This year is risky for Santa Claus too, as StopBadware.org reported on December 21, 2006 that hackers targeted the site of a philanthropist who has the legal name of Santa Claus. They uploaded and iframe' onto the website that installed malware on the computers of the site's visitors.

The consumer advocacy coalition stopbadware.org said the man from Nevada approached it requesting to determine why his website was being shown within Google Inc.'s Website filters. They discovered that Santa's Website: Santaslink.net, had been hacked.

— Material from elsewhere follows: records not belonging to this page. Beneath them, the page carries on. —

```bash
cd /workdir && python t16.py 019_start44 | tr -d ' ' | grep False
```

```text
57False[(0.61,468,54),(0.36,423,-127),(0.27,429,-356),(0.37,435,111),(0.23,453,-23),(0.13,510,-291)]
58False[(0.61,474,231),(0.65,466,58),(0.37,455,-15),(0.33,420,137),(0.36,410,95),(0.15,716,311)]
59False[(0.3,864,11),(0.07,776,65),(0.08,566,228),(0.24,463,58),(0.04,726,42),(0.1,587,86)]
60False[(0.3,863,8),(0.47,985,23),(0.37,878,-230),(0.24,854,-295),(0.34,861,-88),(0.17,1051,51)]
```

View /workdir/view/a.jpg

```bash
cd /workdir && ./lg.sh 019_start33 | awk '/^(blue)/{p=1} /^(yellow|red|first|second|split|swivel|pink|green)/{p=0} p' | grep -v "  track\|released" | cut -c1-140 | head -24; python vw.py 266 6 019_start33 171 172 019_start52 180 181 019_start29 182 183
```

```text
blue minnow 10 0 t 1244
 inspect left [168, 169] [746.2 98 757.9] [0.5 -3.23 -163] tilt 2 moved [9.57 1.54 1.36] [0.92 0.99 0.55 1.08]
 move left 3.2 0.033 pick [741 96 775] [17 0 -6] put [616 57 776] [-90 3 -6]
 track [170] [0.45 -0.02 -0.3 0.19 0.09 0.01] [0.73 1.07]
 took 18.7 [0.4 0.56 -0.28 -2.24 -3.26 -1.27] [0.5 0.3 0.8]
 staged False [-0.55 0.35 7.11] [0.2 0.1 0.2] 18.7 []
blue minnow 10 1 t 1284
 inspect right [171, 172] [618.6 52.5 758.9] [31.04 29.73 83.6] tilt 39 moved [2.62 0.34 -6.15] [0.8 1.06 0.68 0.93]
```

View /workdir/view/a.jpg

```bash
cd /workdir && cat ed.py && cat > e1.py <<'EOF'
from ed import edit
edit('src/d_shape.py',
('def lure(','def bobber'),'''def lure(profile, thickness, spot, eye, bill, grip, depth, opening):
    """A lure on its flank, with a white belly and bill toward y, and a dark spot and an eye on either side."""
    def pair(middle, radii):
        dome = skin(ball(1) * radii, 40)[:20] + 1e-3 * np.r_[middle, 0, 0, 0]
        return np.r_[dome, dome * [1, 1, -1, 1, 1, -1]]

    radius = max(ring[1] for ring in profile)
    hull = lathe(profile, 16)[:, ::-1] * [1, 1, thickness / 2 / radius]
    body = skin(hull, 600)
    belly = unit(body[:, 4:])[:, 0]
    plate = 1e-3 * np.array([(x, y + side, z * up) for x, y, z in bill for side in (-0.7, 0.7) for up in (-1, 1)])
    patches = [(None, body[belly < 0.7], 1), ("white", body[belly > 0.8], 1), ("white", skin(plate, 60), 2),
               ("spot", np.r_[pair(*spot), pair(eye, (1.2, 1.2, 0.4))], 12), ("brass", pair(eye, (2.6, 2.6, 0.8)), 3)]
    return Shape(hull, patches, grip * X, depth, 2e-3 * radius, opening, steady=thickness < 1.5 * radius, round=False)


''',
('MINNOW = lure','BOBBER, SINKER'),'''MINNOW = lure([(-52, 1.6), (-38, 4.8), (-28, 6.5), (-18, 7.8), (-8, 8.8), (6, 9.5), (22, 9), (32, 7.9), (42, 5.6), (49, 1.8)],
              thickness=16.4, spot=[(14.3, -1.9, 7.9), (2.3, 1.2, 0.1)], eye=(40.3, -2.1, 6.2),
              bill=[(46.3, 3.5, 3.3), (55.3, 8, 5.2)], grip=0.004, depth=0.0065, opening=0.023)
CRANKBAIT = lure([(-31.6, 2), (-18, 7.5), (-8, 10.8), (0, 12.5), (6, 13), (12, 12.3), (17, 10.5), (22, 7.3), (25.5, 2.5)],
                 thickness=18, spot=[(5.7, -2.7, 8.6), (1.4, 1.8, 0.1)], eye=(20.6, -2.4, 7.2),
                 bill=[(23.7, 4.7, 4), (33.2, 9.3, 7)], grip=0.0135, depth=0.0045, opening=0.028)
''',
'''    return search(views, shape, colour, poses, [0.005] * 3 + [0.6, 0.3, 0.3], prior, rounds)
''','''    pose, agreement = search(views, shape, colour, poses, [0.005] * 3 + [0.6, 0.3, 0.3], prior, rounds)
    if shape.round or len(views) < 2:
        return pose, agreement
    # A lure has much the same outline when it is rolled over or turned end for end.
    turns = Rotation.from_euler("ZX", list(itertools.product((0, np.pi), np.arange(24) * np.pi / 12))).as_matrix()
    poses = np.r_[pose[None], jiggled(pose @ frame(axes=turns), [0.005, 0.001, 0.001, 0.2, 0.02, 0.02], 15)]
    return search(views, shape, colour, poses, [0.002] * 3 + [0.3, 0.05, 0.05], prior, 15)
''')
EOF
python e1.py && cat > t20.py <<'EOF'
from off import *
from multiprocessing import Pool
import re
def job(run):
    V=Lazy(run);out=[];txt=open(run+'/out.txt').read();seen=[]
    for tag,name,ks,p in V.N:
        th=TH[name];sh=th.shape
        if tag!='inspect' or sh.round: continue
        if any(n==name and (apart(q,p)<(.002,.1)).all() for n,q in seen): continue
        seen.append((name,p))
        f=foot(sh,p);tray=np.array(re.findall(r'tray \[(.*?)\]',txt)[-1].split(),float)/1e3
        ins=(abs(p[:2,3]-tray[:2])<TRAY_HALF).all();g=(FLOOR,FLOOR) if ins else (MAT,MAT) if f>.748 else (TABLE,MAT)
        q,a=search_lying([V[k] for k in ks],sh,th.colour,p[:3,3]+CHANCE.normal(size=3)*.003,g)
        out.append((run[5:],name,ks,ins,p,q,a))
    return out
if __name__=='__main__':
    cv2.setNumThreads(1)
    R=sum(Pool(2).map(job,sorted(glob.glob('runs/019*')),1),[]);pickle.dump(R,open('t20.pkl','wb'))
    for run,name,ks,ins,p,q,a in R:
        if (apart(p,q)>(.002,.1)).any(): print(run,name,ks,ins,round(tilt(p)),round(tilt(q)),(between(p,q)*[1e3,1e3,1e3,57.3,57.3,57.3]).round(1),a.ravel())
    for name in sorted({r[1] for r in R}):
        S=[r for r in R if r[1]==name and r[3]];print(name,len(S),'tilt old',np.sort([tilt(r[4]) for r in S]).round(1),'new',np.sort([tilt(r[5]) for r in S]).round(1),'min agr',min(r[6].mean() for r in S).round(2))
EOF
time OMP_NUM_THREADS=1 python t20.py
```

Claus, who describes himself a monk, runs the Santa's 'Bless the Children Tour', a program that advises children and is sponsored by a Lake Tahoe Episcopal church. The man with the white beard has traveled 15,000 miles during the past five months meeting with state and federal legislatures, state agencies, and houses of worship for the cause of health, safety, and welfare of children, especially those deprived of parents.

Stopbadware.org had originally singled out Santa's site as one with malicious content. Under the partnership between StopBadware and Google, when visitors were led to the children's advocate site via Google search engine, a warning pop-up alerted that there was risk entering the site.

When Claus approached StopBadware to find out what filtered his site, the organization did some investigation and said that someone sneaked into the site and embedded a badware link without the knowledge of Claus.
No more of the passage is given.